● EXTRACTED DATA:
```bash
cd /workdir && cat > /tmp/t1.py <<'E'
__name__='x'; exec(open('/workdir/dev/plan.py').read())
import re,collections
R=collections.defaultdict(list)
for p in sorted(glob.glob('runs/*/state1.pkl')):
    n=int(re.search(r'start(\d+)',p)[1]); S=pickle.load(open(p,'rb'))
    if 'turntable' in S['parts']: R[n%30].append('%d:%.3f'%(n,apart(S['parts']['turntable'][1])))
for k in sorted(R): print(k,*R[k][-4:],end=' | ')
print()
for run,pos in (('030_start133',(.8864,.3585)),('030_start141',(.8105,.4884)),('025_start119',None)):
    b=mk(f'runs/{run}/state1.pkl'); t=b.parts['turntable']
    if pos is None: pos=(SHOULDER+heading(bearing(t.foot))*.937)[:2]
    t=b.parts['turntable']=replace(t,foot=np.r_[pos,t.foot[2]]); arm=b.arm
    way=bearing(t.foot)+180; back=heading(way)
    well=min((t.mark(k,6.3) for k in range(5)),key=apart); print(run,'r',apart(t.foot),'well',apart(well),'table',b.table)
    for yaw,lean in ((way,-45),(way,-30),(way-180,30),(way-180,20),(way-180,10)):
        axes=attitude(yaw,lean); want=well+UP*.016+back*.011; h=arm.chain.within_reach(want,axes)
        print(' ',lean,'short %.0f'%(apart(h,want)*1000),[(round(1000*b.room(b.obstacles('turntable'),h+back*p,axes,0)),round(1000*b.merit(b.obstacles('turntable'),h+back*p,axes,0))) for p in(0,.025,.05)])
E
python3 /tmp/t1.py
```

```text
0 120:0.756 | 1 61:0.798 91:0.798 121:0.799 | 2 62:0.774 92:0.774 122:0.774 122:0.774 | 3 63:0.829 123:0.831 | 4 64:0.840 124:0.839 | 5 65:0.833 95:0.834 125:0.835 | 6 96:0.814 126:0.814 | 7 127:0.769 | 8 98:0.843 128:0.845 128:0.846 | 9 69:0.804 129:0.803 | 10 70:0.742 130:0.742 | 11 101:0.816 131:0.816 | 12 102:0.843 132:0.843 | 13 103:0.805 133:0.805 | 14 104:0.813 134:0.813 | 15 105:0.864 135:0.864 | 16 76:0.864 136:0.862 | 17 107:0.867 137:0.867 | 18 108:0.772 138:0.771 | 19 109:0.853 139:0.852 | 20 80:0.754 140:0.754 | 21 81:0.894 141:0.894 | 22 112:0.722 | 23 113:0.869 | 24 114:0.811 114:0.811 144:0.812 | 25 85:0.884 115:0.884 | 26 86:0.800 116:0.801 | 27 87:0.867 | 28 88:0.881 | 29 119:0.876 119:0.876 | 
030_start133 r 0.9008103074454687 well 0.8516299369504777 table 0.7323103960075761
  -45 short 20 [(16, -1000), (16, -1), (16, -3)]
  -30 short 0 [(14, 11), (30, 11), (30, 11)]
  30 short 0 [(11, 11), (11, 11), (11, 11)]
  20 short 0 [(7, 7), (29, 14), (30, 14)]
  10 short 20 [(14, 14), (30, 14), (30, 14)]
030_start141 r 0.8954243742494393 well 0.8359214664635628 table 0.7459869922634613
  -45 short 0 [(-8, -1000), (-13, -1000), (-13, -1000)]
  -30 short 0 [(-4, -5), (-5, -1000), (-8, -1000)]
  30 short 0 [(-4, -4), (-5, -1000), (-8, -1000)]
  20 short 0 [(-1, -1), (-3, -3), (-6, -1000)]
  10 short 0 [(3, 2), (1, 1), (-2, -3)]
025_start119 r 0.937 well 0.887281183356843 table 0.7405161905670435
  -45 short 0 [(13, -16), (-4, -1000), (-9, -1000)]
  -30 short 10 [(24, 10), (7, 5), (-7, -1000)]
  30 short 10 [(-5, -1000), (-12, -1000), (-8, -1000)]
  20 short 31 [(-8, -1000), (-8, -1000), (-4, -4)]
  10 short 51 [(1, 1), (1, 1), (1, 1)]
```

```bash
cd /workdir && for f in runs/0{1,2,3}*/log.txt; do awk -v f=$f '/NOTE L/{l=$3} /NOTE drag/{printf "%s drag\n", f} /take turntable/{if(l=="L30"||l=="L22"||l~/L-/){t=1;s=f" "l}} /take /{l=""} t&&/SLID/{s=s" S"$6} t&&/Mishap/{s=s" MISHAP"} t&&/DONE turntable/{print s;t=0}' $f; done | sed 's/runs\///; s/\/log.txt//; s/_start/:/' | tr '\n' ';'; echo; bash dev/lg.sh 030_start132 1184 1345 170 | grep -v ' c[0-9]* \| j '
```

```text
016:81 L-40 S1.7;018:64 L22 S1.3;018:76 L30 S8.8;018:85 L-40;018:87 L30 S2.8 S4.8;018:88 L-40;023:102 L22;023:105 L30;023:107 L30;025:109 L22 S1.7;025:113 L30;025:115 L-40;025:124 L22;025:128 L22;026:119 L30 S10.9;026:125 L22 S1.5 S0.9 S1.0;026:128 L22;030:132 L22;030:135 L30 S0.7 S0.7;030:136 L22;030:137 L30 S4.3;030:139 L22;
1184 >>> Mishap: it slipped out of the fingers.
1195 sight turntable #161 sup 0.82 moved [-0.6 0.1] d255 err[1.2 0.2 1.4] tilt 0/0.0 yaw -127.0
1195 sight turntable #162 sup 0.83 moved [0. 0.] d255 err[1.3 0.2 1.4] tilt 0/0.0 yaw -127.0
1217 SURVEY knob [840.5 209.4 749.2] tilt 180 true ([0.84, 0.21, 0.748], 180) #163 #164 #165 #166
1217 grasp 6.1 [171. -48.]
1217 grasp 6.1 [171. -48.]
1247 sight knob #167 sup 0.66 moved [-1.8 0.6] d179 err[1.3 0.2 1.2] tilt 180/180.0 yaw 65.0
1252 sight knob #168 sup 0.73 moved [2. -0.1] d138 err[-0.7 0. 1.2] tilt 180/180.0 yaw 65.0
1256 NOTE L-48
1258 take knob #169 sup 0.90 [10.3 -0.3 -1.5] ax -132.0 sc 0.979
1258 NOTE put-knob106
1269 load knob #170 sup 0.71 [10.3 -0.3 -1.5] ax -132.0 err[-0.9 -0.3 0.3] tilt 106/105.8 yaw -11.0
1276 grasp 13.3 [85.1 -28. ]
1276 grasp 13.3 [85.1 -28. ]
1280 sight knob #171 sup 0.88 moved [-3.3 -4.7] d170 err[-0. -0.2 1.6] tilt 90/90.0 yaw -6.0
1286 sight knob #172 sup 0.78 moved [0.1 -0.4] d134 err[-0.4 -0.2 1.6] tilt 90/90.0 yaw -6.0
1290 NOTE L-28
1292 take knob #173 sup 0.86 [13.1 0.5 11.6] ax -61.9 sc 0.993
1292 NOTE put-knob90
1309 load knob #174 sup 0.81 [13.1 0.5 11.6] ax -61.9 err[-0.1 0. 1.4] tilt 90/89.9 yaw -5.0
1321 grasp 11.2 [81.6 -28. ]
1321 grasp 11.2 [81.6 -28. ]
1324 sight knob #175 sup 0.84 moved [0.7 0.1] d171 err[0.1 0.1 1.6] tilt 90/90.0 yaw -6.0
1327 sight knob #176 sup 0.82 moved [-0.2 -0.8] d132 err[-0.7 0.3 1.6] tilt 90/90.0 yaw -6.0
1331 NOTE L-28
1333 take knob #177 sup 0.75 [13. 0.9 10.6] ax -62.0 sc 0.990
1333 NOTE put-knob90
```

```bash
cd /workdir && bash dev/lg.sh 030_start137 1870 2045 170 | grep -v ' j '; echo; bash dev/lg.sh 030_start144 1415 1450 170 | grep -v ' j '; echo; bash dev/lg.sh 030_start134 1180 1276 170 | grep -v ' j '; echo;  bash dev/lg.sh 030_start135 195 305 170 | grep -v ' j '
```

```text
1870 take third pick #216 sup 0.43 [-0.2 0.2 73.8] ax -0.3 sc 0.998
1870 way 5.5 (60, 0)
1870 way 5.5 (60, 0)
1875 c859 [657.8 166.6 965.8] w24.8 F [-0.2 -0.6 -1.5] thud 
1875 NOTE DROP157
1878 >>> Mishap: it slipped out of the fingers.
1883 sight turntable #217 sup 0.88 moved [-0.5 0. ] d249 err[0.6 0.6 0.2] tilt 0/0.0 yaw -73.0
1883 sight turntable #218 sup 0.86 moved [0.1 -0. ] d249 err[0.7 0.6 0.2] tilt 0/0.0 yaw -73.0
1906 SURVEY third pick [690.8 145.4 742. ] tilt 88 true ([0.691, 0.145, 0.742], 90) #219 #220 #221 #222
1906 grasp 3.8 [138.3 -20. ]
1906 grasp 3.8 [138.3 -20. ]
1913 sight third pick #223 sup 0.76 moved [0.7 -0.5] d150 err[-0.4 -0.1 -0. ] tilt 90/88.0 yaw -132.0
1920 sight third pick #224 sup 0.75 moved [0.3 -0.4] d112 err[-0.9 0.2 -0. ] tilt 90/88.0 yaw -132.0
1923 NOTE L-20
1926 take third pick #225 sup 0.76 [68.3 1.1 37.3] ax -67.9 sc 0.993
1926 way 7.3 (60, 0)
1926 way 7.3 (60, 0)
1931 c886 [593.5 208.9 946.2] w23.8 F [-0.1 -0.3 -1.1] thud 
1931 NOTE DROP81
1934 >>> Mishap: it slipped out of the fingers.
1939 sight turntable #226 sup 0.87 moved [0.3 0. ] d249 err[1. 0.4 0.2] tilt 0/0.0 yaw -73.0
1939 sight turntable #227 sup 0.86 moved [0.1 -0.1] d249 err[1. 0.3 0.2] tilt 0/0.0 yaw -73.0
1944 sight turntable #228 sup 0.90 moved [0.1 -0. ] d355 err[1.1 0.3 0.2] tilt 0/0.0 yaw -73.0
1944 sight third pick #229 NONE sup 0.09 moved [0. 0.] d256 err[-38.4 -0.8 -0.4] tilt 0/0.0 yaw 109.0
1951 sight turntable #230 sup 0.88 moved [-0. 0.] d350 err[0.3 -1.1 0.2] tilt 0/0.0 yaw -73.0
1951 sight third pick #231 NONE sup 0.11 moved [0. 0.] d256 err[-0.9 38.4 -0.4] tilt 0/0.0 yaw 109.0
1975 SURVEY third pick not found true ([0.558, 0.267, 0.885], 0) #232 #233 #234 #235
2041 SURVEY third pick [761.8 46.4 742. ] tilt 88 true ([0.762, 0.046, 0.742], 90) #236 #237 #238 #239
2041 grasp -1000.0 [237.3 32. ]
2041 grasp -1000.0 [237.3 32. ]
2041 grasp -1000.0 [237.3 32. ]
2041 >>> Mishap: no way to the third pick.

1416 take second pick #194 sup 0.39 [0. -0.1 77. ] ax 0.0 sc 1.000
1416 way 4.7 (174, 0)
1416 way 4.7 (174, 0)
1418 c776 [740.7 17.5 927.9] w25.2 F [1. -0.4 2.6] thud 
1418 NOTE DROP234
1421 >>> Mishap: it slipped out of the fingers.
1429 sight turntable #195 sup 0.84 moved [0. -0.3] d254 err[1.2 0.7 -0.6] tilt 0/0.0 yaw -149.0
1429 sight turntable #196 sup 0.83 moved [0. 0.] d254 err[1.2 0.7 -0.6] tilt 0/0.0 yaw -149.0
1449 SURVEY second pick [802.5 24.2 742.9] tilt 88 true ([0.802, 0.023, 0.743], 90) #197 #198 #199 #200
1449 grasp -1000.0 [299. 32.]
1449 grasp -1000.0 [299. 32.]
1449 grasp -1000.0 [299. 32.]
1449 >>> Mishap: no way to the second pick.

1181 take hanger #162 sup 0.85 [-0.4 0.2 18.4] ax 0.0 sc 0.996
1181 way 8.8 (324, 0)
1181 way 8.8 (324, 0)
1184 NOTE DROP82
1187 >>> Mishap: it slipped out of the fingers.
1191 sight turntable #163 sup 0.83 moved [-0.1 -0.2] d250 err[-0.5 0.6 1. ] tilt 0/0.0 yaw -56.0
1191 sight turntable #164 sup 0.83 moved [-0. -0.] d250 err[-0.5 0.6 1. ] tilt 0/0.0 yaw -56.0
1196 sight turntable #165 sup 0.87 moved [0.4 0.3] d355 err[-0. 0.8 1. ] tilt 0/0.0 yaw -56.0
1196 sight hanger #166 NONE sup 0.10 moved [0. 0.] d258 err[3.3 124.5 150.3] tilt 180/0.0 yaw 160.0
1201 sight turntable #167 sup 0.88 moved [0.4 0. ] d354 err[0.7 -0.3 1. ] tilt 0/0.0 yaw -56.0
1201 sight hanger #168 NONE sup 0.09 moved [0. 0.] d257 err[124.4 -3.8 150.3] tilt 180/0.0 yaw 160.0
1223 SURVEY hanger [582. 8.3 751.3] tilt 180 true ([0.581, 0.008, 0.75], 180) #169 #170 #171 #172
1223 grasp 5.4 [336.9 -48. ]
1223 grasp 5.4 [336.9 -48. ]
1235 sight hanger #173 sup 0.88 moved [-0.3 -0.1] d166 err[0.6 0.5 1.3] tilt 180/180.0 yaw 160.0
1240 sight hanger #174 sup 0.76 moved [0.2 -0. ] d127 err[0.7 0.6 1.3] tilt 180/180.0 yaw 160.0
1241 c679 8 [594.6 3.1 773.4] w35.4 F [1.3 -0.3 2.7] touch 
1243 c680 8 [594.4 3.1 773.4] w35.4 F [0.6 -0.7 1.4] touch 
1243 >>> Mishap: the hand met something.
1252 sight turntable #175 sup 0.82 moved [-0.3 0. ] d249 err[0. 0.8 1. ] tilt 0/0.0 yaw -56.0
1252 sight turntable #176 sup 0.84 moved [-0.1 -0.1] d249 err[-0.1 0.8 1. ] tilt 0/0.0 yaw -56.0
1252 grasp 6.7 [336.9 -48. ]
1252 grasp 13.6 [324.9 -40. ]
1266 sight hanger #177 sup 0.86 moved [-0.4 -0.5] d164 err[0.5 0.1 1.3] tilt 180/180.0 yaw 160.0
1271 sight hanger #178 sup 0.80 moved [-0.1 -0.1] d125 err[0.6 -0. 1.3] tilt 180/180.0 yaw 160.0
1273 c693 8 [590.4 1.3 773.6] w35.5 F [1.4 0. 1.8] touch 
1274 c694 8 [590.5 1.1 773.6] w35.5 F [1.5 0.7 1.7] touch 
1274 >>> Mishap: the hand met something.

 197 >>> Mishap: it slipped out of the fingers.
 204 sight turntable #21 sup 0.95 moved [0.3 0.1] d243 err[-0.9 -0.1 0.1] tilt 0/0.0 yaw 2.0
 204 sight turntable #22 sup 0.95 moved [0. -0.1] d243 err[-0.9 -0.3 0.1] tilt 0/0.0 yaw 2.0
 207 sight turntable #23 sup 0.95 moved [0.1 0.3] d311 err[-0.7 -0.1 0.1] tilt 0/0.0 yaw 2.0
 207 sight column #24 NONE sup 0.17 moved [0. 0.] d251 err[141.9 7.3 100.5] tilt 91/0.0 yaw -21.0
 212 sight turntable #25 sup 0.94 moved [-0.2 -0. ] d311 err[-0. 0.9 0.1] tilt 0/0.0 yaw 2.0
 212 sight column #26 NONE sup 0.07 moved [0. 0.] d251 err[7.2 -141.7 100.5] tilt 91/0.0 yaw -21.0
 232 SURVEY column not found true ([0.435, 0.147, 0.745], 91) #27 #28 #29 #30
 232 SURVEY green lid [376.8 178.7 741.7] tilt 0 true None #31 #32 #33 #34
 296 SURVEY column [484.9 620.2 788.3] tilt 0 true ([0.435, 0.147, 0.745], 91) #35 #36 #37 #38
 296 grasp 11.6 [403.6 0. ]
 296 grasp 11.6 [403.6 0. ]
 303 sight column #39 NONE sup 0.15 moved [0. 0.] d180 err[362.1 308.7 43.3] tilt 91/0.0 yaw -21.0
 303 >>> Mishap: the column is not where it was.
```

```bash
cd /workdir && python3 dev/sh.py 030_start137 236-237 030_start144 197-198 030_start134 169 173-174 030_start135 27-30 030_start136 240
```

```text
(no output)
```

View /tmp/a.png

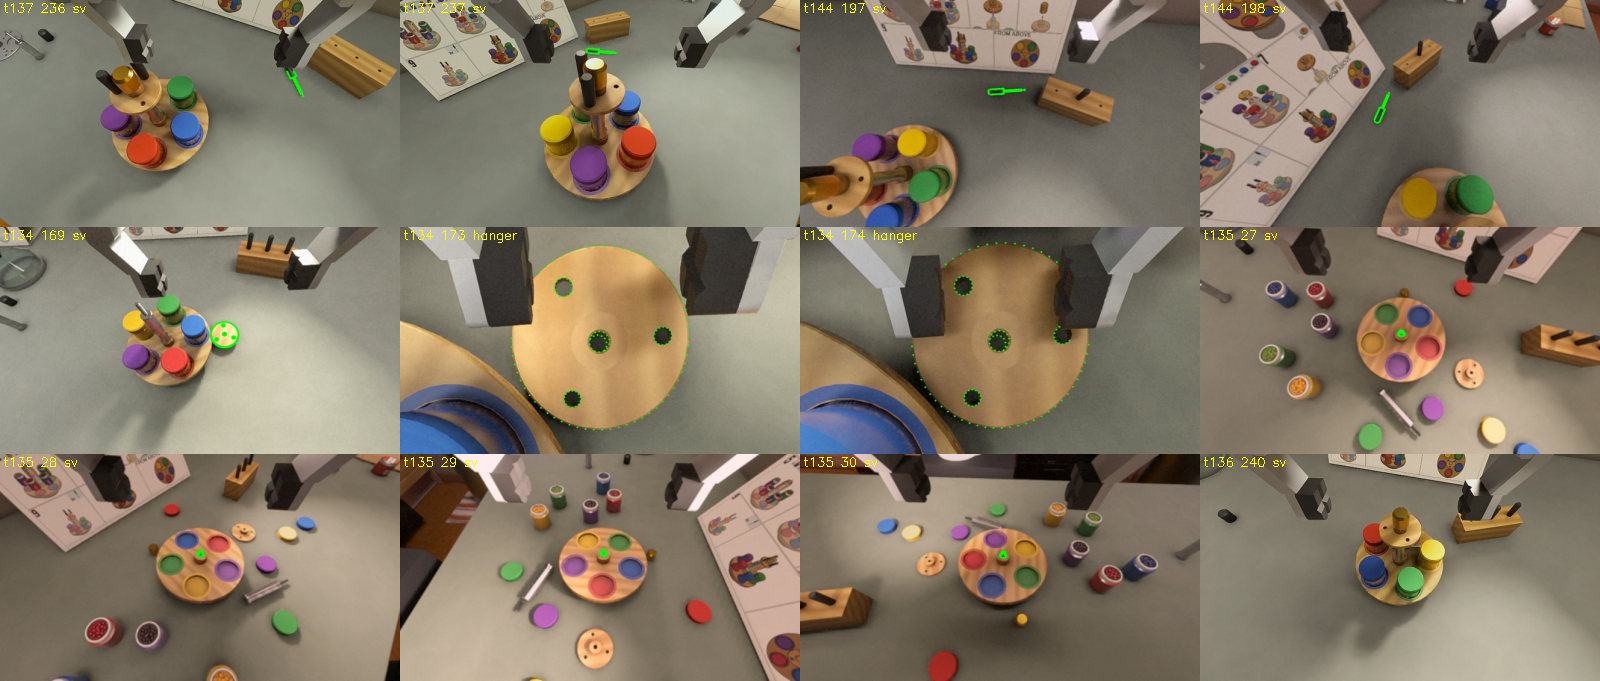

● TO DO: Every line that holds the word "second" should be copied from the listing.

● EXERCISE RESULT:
1416 take second pick #194 sup 0.39 [0. -0.1 77. ] ax 0.0 sc 1.000
1449 SURVEY second pick [802.5 24.2 742.9] tilt 88 true ([0.802, 0.023, 0.743], 90) #197 #198 #199 #200
1449 >>> Mishap: no way to the second pick.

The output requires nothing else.